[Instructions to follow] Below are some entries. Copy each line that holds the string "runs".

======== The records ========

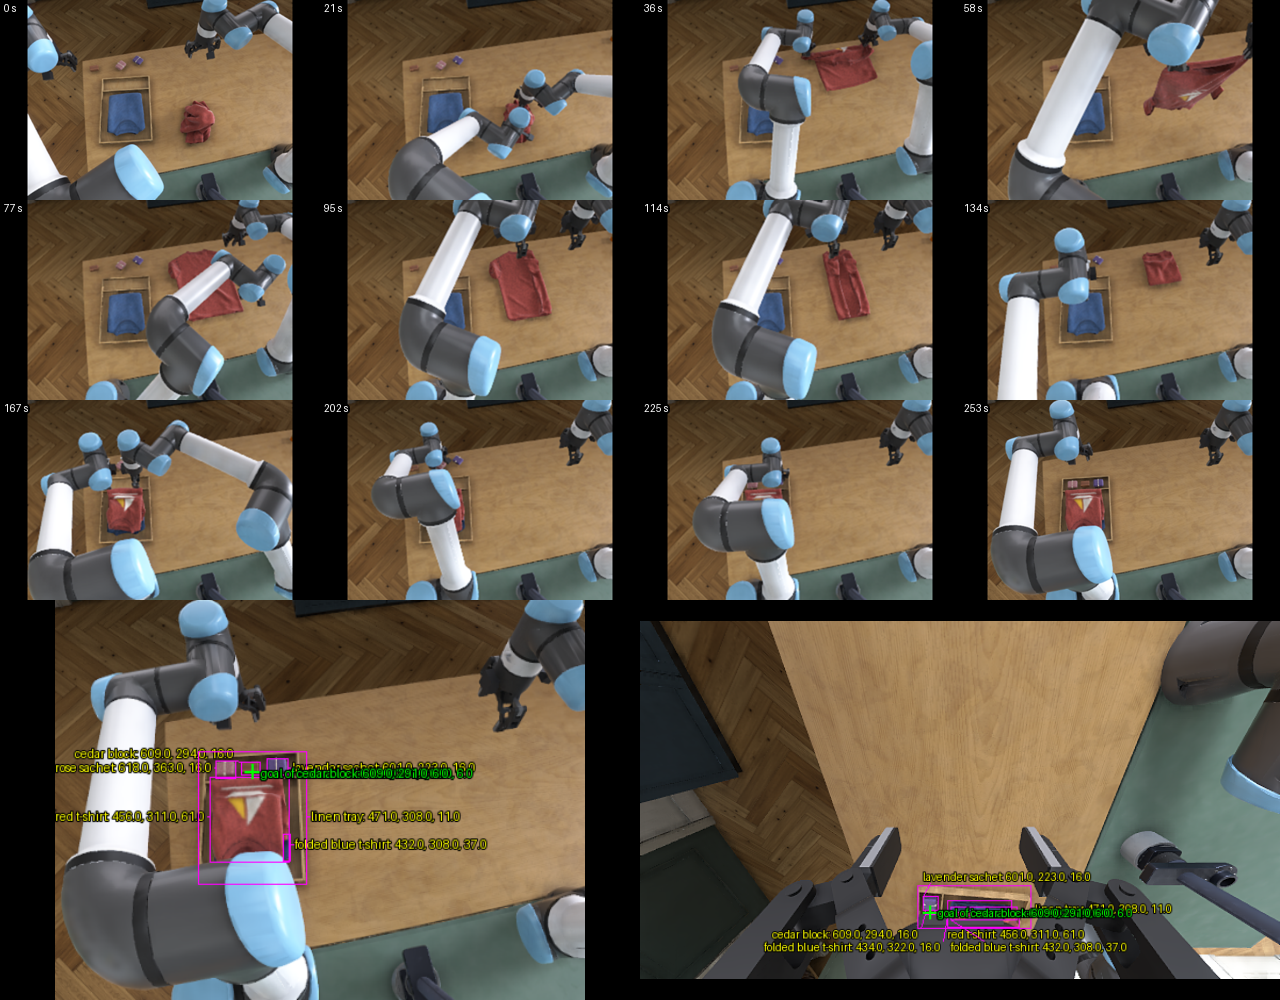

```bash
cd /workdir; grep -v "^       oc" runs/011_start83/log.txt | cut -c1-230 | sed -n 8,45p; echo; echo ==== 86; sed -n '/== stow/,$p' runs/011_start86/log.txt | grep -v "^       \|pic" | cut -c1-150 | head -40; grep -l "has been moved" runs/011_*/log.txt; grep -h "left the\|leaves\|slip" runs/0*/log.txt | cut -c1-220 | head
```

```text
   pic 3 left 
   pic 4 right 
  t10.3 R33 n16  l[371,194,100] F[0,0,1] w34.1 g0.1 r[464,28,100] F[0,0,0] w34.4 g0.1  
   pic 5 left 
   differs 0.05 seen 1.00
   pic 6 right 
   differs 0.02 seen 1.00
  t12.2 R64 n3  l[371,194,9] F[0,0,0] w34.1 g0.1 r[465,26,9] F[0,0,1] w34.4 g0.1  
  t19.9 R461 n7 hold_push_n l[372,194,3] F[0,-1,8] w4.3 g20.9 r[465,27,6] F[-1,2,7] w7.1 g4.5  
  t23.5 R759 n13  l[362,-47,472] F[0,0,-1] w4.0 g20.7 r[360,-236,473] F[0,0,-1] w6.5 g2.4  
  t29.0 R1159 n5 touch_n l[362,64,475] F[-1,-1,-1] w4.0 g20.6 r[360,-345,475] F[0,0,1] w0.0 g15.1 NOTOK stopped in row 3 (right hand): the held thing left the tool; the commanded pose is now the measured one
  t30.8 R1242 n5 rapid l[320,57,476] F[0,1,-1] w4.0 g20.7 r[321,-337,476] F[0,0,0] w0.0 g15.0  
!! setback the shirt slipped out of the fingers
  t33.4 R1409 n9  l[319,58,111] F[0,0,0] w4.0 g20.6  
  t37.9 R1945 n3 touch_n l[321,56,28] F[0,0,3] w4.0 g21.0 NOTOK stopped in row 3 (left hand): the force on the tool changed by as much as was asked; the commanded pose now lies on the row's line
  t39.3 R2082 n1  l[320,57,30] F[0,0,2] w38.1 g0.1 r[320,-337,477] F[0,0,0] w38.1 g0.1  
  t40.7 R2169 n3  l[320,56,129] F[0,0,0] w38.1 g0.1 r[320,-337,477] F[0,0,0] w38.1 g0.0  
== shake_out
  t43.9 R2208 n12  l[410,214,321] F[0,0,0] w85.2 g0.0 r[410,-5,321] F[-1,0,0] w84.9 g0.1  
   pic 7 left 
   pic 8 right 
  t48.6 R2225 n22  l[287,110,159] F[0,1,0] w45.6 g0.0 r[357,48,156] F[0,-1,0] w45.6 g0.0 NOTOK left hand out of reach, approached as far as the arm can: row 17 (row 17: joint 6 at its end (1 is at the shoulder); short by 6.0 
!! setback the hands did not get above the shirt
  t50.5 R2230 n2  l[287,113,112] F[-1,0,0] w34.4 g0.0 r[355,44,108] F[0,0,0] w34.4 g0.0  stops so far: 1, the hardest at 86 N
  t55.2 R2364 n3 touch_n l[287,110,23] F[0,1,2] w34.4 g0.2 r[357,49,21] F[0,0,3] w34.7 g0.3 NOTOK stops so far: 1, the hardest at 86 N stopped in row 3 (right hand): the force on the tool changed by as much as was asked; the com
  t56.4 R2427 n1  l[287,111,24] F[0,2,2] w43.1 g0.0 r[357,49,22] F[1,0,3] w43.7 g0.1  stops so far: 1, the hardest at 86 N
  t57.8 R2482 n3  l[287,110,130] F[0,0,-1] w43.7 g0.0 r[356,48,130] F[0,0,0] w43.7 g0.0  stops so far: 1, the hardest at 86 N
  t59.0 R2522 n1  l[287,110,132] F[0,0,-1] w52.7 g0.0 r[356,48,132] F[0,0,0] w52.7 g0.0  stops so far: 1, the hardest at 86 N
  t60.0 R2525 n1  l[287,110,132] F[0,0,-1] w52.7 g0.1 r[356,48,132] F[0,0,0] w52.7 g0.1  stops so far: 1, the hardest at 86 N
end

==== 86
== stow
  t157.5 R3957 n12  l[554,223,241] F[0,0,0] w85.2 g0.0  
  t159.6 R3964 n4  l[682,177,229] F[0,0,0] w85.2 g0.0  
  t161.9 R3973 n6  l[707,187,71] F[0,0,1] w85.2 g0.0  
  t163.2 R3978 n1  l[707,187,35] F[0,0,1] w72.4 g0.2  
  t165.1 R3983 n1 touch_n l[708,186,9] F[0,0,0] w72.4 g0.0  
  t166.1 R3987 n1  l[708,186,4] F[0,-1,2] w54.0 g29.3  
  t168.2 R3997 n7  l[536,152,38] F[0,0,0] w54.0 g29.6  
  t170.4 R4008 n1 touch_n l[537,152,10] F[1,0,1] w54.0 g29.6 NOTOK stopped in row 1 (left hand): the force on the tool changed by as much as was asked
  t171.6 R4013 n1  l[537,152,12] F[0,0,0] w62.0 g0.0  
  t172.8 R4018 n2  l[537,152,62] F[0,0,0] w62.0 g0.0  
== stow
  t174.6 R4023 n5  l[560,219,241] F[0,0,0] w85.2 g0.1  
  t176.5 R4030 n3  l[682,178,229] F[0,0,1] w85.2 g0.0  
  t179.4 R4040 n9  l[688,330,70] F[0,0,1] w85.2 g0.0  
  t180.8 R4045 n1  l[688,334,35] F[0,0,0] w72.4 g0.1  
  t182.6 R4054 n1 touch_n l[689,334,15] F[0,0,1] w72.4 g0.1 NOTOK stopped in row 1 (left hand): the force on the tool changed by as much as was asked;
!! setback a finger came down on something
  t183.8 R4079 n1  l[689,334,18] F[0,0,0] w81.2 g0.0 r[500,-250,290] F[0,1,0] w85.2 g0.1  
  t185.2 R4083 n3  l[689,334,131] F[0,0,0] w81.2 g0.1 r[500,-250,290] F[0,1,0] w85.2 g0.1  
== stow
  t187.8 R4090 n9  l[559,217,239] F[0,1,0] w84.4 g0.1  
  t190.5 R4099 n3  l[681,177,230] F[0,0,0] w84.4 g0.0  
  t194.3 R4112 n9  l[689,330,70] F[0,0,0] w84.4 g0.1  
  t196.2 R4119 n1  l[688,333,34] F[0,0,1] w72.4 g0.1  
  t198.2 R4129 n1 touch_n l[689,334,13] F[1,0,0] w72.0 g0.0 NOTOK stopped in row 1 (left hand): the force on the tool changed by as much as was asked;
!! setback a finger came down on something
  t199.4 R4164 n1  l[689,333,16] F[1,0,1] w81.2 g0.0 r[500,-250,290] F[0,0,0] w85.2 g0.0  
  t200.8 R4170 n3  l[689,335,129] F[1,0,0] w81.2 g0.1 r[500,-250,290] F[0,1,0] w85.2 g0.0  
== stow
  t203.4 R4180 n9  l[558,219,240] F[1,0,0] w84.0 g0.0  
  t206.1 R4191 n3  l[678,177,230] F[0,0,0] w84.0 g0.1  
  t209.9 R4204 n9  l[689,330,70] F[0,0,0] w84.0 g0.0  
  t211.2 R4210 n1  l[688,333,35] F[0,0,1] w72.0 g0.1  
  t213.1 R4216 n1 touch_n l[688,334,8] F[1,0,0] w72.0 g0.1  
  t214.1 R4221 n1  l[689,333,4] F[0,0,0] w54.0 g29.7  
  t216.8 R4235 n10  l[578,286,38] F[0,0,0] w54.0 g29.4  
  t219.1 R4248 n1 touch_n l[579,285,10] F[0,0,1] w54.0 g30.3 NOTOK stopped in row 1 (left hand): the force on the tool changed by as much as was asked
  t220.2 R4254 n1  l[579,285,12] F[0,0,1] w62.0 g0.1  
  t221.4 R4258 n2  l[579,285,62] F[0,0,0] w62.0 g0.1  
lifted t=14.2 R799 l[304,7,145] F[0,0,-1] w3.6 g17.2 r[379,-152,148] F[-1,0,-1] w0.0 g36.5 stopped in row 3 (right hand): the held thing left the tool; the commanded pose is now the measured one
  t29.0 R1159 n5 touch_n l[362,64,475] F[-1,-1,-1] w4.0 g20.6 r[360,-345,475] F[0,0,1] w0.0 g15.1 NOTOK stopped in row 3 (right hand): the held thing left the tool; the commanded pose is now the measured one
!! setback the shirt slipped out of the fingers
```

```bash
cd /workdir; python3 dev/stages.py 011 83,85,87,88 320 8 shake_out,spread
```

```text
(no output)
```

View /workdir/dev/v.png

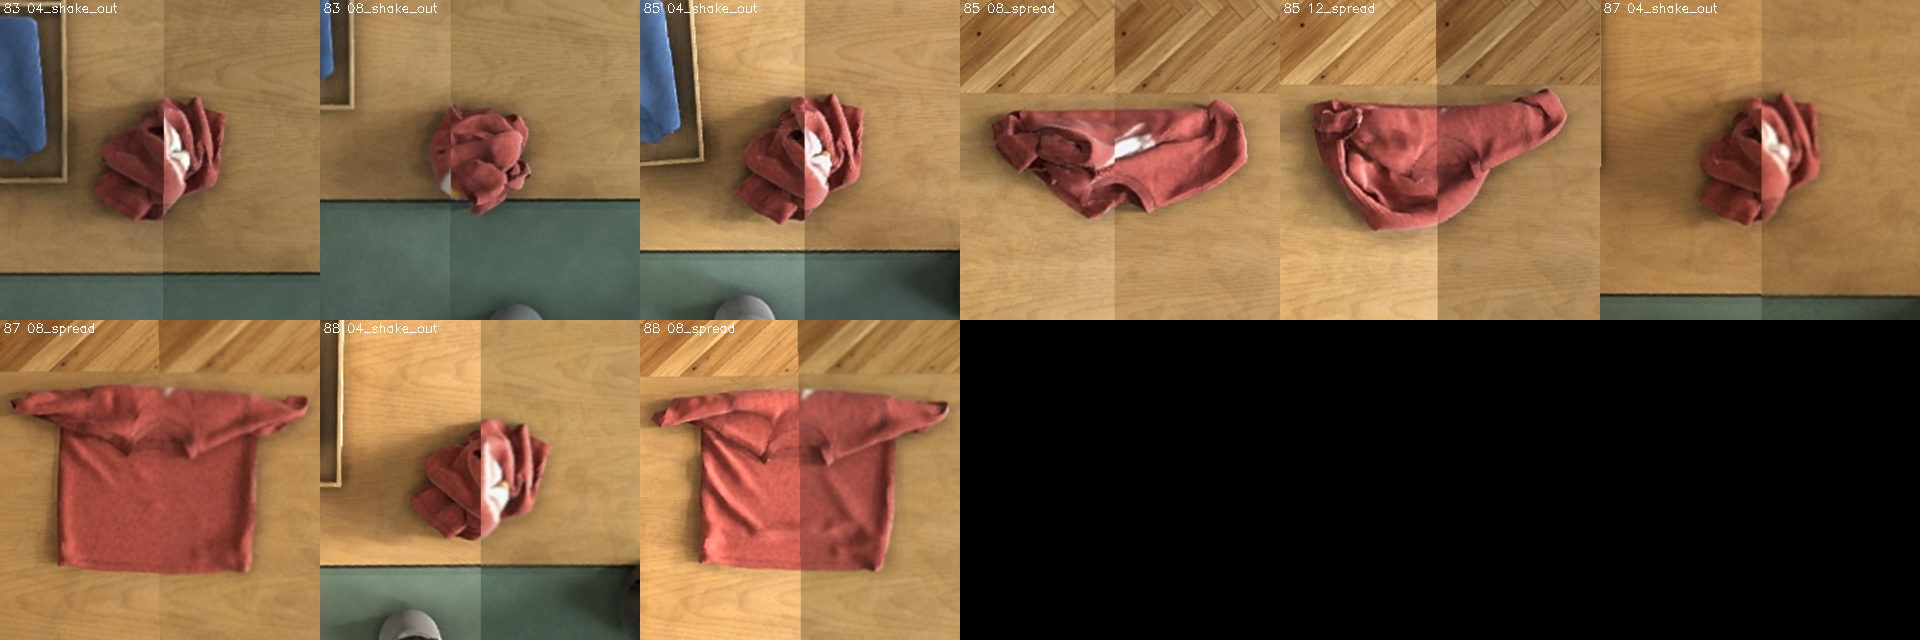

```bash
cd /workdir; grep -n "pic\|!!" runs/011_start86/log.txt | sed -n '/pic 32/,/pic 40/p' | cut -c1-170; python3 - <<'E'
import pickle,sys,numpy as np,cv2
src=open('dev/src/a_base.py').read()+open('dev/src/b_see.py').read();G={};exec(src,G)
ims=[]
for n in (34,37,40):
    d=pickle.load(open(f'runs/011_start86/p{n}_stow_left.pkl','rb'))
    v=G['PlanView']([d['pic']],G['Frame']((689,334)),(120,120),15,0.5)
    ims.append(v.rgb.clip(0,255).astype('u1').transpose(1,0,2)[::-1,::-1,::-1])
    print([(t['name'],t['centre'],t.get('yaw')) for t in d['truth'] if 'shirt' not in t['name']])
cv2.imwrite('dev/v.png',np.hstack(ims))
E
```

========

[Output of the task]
cd /workdir; grep -v "^       oc" runs/011_start83/log.txt | cut -c1-230 | sed -n 8,45p; echo; echo ==== 86; sed -n '/== stow/,$p' runs/011_start86/log.txt | grep -v "^       \|pic" | cut -c1-150 | head -40; grep -l "has been moved" runs/011_*/log.txt; grep -h "left the\|leaves\|slip" runs/0*/log.txt | cut -c1-220 | head
cd /workdir; grep -n "pic\|!!" runs/011_start86/log.txt | sed -n '/pic 32/,/pic 40/p' | cut -c1-170; python3 - <<'E'
    d=pickle.load(open(f'runs/011_start86/p{n}_stow_left.pkl','rb'))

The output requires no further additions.